‘Dancing’ With Athletes, James Cameron on Sci-Fi, ‘Elementary’ Returns

Jonny Lee Miller as Sherlock Holmes and Lucy Liu as Joan Watson in Elementary - 'An Infinite Capacity for Taking Pains'
Jeff Neira /CBS
Jonny Lee Miller as Sherlock Holmes and Lucy Liu as Joan Watson in 'Elementary'

A selective critical checklist of notable Monday TV:

Dancing With the Stars: Athletes (8/7c, ABC): They’ll be dancing as fast as they can in a compressed season of the venerable ballroom competition, with only four weeks of play before a mirrorball trophy is bestowed upon one of 10 renowned athletes. The roster is heavy on Olympians, including breakout figure-skating personality Adam Rippon, who’s a likely front-runner, along with fellow figure skater Mirai Nagusu. As for Tonya Harding: good luck. Sports legends Kareem Abdul-Jabbar and Johnny Damon will also give the dance floor a whirl, alongside snowboarder Jamie Anderson, luger Chris Mazdzer, softball gold medalist Jennie Finch Daigle, women’s basketball star Arike Ogunbowale and the NFL’s Josh Norman. The opening night will feature the foxtrot, salsa and cha cha, and by the end of the night, there will already be a live elimination based on judges’ scores and live votes from viewers in Eastern and Central time zones.
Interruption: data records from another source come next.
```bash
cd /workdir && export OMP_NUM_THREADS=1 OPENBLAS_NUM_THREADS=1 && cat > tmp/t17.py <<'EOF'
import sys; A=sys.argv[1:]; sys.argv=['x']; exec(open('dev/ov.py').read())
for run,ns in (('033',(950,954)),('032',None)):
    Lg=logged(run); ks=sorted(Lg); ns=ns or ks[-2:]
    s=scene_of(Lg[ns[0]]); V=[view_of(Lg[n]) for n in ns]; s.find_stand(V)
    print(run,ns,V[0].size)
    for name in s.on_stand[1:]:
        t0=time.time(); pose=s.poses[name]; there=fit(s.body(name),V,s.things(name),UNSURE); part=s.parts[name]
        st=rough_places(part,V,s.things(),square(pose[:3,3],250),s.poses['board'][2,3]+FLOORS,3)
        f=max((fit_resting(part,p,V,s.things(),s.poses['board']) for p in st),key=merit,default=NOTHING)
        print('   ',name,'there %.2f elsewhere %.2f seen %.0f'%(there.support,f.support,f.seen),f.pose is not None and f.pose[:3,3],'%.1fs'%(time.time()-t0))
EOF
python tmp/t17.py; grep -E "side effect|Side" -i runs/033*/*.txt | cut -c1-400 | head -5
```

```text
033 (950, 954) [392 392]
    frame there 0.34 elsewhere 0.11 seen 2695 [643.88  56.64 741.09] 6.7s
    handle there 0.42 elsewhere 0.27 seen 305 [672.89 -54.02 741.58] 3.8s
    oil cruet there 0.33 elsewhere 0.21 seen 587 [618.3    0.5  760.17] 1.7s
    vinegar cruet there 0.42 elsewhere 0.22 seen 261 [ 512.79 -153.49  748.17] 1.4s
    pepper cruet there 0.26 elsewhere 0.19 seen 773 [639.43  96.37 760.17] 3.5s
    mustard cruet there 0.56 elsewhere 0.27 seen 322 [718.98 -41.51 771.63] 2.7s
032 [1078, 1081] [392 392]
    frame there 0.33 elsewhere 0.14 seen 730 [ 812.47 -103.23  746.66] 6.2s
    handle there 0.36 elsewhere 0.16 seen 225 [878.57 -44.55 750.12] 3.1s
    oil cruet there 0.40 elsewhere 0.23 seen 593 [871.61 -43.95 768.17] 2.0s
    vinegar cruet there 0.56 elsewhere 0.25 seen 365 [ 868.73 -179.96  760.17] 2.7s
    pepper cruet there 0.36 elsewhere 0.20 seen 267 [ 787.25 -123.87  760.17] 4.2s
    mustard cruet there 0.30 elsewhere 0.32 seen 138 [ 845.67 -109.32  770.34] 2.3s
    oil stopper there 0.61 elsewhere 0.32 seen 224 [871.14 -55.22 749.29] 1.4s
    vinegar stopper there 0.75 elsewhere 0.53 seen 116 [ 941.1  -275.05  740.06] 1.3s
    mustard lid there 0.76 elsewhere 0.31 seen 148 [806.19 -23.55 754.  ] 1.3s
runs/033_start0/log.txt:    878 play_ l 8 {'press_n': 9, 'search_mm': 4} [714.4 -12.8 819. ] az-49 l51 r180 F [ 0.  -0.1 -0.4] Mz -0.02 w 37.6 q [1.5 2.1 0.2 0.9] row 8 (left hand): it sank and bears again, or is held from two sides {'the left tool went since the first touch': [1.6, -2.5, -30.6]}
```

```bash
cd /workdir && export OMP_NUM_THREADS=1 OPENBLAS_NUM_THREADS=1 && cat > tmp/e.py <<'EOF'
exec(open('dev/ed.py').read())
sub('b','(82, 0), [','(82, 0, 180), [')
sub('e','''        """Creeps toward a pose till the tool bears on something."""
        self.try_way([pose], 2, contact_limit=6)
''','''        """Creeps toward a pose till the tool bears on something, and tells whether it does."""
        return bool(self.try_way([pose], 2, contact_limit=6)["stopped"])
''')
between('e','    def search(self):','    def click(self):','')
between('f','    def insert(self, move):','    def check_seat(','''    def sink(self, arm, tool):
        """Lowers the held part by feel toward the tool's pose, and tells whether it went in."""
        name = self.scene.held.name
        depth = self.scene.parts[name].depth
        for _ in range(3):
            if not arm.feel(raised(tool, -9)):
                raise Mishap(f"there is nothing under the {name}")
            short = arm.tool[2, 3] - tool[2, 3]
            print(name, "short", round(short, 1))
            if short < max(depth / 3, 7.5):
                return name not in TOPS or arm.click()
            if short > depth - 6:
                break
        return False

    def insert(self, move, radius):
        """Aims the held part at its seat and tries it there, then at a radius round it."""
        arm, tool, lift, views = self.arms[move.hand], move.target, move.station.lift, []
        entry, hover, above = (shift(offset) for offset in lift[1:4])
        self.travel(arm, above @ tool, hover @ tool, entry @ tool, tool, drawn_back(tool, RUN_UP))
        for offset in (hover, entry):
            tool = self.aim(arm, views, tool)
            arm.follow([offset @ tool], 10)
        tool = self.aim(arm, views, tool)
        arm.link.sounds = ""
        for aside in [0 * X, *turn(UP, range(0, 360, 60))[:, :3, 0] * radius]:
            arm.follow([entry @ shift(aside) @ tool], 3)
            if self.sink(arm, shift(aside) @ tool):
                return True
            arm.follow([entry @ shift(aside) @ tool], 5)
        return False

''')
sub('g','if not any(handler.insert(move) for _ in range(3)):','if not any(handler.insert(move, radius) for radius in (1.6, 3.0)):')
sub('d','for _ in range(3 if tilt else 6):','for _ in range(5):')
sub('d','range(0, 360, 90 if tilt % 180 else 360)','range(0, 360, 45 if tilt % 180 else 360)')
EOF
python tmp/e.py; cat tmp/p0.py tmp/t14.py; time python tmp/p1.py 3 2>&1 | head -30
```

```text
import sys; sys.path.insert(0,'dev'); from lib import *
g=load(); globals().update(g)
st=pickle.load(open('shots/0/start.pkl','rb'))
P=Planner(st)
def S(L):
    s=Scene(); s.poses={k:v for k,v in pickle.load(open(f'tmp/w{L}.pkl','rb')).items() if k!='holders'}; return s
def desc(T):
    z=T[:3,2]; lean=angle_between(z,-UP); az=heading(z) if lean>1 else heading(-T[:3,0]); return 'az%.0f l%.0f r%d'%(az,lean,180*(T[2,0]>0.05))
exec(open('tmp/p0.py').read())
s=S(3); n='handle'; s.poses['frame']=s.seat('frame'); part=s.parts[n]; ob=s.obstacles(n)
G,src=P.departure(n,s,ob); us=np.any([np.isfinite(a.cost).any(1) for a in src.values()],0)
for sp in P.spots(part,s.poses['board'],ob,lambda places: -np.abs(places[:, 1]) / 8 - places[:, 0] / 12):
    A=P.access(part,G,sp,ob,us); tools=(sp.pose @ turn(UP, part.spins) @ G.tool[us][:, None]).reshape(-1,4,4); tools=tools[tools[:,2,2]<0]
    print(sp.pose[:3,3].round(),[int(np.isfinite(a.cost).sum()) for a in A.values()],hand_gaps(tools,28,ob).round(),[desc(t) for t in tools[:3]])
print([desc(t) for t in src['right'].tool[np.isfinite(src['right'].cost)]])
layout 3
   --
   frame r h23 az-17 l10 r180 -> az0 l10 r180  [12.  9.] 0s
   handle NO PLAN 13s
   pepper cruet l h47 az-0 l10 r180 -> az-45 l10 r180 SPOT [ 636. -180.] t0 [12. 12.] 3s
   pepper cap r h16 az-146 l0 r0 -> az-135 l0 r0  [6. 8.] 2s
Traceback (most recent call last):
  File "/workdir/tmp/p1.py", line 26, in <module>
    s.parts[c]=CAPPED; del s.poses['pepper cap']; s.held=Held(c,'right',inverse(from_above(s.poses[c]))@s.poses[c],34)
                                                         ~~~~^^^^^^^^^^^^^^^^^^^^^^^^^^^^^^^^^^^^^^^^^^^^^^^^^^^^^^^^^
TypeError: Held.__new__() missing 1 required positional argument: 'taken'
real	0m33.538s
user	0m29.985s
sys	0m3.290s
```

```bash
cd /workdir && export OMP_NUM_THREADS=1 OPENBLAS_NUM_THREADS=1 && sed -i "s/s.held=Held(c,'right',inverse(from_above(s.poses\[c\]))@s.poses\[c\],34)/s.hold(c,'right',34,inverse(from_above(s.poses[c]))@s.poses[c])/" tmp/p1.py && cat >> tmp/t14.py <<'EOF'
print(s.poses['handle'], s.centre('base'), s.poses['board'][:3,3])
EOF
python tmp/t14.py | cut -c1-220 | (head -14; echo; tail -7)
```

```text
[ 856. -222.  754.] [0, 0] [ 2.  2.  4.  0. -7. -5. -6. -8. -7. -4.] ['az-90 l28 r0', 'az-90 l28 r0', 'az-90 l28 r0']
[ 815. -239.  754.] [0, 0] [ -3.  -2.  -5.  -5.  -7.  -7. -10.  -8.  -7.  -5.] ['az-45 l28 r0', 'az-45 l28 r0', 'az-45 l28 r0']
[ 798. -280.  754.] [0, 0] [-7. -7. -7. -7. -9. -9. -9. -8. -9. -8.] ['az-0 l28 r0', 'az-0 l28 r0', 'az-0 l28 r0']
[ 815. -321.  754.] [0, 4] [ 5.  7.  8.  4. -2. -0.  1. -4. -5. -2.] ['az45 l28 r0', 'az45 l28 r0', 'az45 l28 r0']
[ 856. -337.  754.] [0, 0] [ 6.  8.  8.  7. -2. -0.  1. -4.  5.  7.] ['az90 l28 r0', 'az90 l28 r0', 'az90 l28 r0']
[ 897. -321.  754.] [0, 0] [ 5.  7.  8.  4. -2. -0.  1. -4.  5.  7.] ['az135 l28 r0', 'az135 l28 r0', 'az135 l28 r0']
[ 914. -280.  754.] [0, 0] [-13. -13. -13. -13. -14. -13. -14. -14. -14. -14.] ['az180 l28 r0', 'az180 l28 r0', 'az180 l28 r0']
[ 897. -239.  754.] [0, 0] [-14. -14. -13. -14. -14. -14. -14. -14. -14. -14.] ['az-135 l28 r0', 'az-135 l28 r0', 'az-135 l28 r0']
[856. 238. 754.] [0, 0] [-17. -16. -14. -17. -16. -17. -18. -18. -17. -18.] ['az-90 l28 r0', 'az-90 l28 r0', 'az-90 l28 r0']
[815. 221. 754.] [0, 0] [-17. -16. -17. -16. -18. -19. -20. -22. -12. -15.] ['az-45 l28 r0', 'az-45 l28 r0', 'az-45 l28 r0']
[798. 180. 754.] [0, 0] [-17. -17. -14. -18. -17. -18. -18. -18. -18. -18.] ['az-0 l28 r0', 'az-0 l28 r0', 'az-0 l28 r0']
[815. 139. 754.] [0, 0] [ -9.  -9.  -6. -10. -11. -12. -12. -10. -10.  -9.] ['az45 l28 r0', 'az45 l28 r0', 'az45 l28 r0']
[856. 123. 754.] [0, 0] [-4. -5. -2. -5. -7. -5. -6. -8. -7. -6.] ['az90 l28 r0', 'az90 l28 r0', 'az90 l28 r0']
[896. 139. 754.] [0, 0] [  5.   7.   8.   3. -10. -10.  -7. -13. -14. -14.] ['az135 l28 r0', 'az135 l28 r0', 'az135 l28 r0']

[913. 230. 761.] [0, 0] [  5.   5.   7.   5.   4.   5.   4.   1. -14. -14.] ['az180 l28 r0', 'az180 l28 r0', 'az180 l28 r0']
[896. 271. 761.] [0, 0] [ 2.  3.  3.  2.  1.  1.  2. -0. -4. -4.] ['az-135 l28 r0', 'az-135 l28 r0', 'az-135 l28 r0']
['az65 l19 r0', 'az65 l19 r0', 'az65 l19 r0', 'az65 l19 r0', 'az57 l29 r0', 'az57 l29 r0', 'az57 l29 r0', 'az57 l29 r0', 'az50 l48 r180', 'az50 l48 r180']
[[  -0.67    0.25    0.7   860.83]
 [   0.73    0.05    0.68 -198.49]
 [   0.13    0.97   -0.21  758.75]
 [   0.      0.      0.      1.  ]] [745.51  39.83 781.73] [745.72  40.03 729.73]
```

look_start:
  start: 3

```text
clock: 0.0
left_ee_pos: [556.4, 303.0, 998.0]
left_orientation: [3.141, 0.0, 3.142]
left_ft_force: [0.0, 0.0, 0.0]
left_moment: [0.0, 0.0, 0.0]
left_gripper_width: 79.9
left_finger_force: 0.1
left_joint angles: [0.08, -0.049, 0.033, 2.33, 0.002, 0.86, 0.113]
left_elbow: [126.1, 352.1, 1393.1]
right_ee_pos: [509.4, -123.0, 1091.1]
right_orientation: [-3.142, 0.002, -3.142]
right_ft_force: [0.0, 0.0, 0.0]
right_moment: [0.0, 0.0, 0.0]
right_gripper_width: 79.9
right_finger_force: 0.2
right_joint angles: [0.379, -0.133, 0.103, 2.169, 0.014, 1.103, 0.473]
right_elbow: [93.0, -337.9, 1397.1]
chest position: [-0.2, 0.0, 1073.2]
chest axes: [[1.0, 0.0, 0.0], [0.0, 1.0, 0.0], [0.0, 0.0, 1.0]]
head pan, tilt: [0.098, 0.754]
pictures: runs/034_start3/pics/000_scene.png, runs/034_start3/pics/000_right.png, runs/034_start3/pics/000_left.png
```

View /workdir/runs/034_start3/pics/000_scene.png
AMC Visionaries: James Cameron’s Story of Science Fiction (10/9c, AMC): Like an all-star Comic Con, this wide-ranging six-part dissection of all things sci-fi is at its best when ringleader/host James Cameron geeks out with like-minded filmmaking legends in one-on-ones. The premiere deals with “Alien Life” in its most uplifting and terrifying forms, with guest Steven Spielberg giving thoughtful insights into Close Encounters of the Third Kind and E.T. the Extra-Terrestrial. A discussion of his and others’ versions of H.G. Wells’ War of the Worlds is a reminder of how sci-fi can evoke the cultural anxieties of any era.

Elementary (10/9c, CBS): Off the air for nearly a year, the contemporary Sherlock Holmes procedural returns for a sixth season (continuing into the summer), as Sherlock (Jonny Lee Miller) grapples with a troubling medical condition that could threaten his career and ever-tenuous sobriety. Desmond Harrington (Dexter) joins the cast as a man who credits Sherlock with helping him conquer his own addition—but can he be trusted? The case of the week embroils Holmes and Watson (Lucy Liu) in the fallout over a leaked sex tape involving an heiress desperate to find her partner on the scandalous video.

Inside Monday TV: In a topical episode of CBS’s Superior Donuts (9/8c) inspired by events in the life of co-star Diane Guerrero, Sofia (Guerrero) asks Franco (Jermaine Fowler) for help when ICE raids imperil her brother with deportation to Colombia. … NBC’s Good Girls (10/9c) wraps its first season with the ladies of larceny committed to taking down Rio (Manny Montana). And when a kidney becomes available for Ruby’s (Retta) daughter, the cash-strapped women plot a caper that takes them back to the scene of their misbegotten first crime. … A new edition of PBS’s Independent Lens tells a story that could make a great movie or TV series. In True Conviction (10/9c, check local listings at pbs.org), documentarian Jamie Meltzer profiles three men who collectively spent 60 years in prison for crimes they didn’t commit. Now exonerated and free, they form an investigative “dream team” in Dallas dedicated to help other wrongfully conflicted prisoners gain their freedom.